At each stop on tour the band members have made daytime appearances with local protest movements and workers' rights groups. In L.A. Monday they performed three acoustic songs at a recycling plant protest in the morning, then joined in a gathering for immigrants' and workers' rights at Pershing Square downtown in the afternoon.
So seeing Solay, guitarist Leo Mintek and bass player Jesse Williams Massa jump around the stage Tuesday night, shredding their axes while the drummer Nate Hassan smashed and crashed like crazy, it was only natural to wonder where all that energy was coming from. The answer — at least according to their manager, who we caught up with after the show — is that it comes from the heart.

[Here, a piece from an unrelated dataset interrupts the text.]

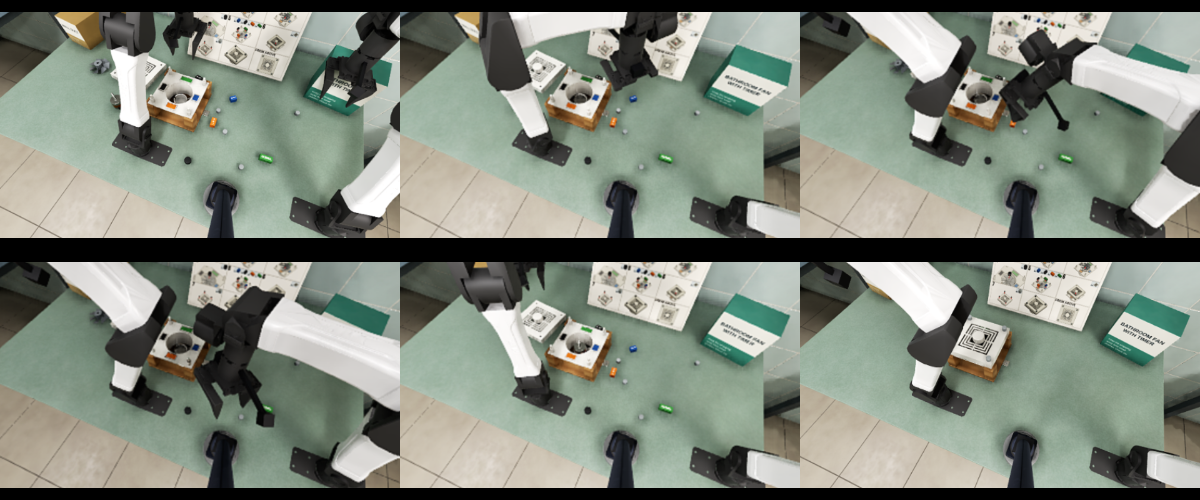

“This new revolutionary culture feels pretty fucking exciting,” Solay yelled between songs. Then, to get the crowd going, “I've never been in a room with so many badasses that felt so prim and proper!”
At a brief moment of relative calm mid-show the band played its well-loved cover of Woody Guthrie's “Deportee,” which they recorded for the album with former Rage Against the Machine guitarist Tom Morello. Then Latin Grammy nominee and local favorite Ceci Bastida joined them on stage for “Canta El Río” and stayed on to play keys during “Que Queremos,” one of the band's best-known protest songs.
They rounded out the set — appropriately — with a hand-clapper and left the stage to loud, competing chants of “Otra! Otra!” and “One more song! One more song!” They answered with a five-song encore including a cover of Eddy Grant's “Electric Avenue.” (Did you know that song was about 1981 riots in London? Well, now you do.)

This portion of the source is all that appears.